Logistique digne d’une petite armée

Encore un dédale de couloirs noirs pour éviter les rues trop exposées. Au pâté de maison suivant, un contingent beaucoup plus important de combattants attend presque nonchalamment dans la rue alors que le vacarme des affrontements n’a jamais semblé si proche.

Quelques miliciens sont même accroupis contre les murs. C’est que les immeubles ici sont hauts et la rue étroite. Peu probable donc qu’un RPG puisse s’y abattre. Des hommes arrivent avec des vivres, de l’eau, de la munition, distribuent des RPG, des grenades.

La logistique est celle d’une petite armée. Rien d’improvisé là-dedans ce qui prouve que malgré la fin de la guerre, l’entraînement des miliciens n’a jamais cessé.

Intervention de l’armée

Les combats à l’arme lourde reprennent et les explosions se multiplient. Soudain des cris envahissent la rue. Un homme portant juste un revolver à la ceinture et qui semble être le commandant de la place hurle en faisant de grands gestes pour ordonner à chacun de se replier dans les immeubles. «Des Alaouites armés de RPG ont été repérés près d’ici et ils pourraient bien attaquer notre position», explique Abou Bilal.

L’information est très vite vérifiée. Moins d’une minute après le repli de la troupe, un RPG s’abat au coin de la rue. Le «blast» de l’explosion compresse une fraction de seconde les cages thoraciques et la rue est instantanément envahie d’une fumée blanche à l’odeur caractéristique. De nouveaux ordres claquent et le contingent se disperse par petits groupes dans les ruelles sous le fracas des armes.

Il est 16h 20 lorsqu’aux abords de Bab al Tabanneh, la tête d’une colonne de blindés de l’armée fait enfin son apparition. Quelques minutes plus tard, elle entamera son déploiement dans la zone, faisant cesser les combats. La mère rencontrée dans la cage d’escalier d’un immeuble du quartier pourra bientôt dire à son enfant que le cauchemar est terminé. Sans pouvoir hélas lui promettre qu’il ne reviendra pas les hanter.
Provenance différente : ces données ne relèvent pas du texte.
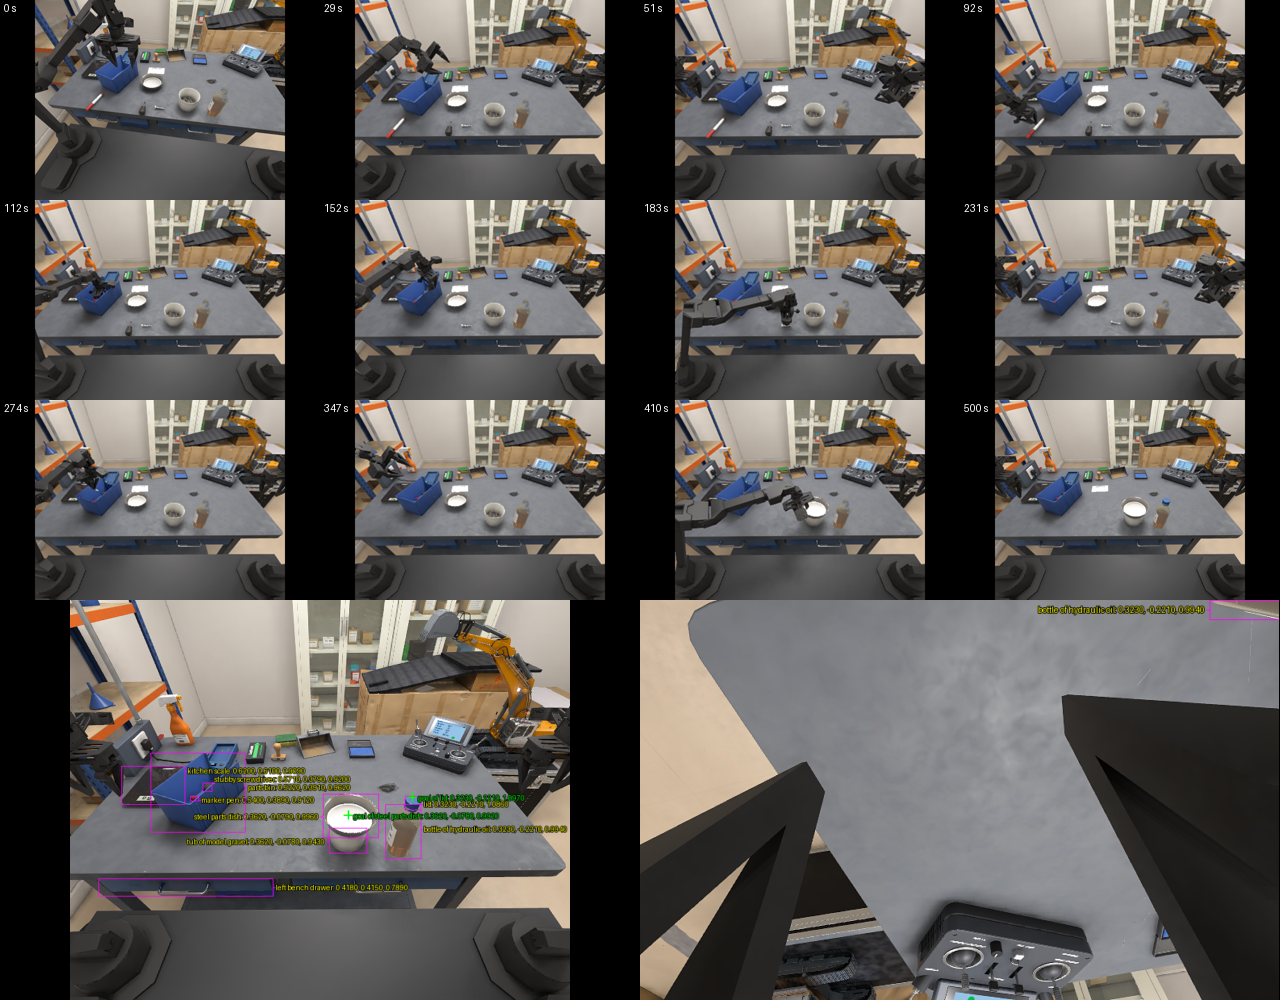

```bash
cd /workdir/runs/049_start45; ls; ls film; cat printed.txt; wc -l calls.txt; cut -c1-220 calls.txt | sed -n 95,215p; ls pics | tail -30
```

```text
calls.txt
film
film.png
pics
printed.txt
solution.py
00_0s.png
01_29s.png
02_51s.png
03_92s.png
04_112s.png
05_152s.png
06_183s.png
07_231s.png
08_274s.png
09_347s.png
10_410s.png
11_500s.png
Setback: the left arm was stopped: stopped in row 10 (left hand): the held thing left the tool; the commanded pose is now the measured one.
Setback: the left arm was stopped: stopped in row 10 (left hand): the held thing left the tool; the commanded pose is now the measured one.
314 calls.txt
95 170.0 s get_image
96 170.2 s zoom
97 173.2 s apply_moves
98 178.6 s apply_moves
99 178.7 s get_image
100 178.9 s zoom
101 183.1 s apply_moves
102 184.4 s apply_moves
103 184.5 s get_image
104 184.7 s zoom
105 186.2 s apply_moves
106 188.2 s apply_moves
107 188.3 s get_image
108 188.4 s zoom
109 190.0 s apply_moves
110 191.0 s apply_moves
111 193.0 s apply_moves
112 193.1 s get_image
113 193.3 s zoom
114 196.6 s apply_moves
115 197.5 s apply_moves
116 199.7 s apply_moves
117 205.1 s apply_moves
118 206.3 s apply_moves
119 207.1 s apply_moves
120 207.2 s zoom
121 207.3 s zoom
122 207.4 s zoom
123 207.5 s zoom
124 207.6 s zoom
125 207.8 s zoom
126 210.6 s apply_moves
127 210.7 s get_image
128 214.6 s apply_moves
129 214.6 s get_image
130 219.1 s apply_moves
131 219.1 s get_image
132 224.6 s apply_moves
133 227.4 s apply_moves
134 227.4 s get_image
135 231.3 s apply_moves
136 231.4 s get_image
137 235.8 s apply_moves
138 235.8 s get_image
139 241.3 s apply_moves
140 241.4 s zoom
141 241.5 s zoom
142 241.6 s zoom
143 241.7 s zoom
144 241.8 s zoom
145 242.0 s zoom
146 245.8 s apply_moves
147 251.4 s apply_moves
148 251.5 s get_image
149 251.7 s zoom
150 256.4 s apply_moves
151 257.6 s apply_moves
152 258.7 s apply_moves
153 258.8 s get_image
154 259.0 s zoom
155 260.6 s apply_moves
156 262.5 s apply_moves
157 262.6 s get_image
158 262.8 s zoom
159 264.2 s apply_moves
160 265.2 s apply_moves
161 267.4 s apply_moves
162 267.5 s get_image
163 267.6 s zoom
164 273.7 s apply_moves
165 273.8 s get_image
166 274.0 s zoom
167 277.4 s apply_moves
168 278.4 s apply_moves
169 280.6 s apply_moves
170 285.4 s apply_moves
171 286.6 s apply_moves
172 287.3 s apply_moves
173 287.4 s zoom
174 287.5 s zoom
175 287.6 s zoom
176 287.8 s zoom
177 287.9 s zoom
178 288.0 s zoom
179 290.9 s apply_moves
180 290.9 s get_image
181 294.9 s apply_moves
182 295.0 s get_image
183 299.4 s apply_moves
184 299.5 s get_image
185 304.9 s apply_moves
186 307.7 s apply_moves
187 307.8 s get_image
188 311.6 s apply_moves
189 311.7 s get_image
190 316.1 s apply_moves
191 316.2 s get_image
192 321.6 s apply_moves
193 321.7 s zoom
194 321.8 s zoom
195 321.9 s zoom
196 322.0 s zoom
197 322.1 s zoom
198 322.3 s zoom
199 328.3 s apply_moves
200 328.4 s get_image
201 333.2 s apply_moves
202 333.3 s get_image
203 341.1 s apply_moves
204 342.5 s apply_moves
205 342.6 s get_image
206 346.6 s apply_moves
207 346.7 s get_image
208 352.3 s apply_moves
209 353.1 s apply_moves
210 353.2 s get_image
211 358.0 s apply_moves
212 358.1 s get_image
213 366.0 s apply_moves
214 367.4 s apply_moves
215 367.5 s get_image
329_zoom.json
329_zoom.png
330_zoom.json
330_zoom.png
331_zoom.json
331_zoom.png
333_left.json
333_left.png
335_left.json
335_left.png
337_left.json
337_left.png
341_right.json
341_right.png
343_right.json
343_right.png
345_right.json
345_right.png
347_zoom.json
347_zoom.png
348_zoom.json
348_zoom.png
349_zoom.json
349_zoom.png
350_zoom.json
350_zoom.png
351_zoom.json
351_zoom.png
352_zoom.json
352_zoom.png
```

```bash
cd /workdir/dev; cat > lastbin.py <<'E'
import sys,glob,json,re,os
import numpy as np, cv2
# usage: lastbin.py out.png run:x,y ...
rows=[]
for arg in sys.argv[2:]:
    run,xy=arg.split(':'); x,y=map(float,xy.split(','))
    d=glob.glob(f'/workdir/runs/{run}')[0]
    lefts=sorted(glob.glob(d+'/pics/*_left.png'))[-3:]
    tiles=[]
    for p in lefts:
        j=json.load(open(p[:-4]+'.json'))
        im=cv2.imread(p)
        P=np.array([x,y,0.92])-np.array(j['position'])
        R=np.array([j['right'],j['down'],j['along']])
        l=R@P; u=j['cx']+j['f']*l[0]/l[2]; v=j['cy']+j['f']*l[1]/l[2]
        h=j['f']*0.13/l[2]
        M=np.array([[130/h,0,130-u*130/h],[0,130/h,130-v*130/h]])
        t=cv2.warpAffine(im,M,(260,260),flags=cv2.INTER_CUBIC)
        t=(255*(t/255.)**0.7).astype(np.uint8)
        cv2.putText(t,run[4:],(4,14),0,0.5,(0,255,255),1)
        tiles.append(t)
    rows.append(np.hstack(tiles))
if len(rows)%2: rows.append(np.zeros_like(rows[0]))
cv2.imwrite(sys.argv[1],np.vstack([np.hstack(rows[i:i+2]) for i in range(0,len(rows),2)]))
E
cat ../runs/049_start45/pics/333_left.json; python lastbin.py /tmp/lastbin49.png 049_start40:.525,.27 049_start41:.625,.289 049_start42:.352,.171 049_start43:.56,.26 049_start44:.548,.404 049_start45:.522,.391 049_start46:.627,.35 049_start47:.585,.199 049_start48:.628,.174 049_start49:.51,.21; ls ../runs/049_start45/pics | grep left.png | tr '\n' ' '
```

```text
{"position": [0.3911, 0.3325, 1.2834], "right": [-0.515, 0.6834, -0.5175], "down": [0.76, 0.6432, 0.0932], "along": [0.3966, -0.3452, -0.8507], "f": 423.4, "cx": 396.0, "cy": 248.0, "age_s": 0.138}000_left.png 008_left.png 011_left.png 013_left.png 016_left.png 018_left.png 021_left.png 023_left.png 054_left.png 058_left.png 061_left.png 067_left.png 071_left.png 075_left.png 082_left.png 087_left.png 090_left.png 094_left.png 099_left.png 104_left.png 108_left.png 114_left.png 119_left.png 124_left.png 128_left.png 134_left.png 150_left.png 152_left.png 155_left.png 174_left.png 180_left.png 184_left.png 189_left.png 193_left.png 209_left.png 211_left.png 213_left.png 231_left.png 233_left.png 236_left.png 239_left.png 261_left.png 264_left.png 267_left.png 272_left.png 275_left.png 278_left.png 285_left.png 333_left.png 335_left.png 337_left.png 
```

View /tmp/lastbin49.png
swissinfo, Pierre Vaudan à Tripoli

Les Alaouites sont une branche du chiisme.

Fondé au IXe siècle en Irak, la communauté a gagné ensuite au Xe siècle la région d’Alep.

Le pouvoir syrien est alaouite. Au Liban, ils représentent une petite communauté de 20’000 âmes vivant dans le nord du pays.

La présence syrienne durant la guerre civile, puis l’occupation du Pays durant 15 ans par les troupes de Damas, ont considérablement renforcé leur influence. Ils disposent aujourd’hui de 2 députés.

Les rivalités entre les sunnites et les alaouites provoquent régulièrement des troubles à Tripoli. Les derniers avaient éclatés en mai dernier.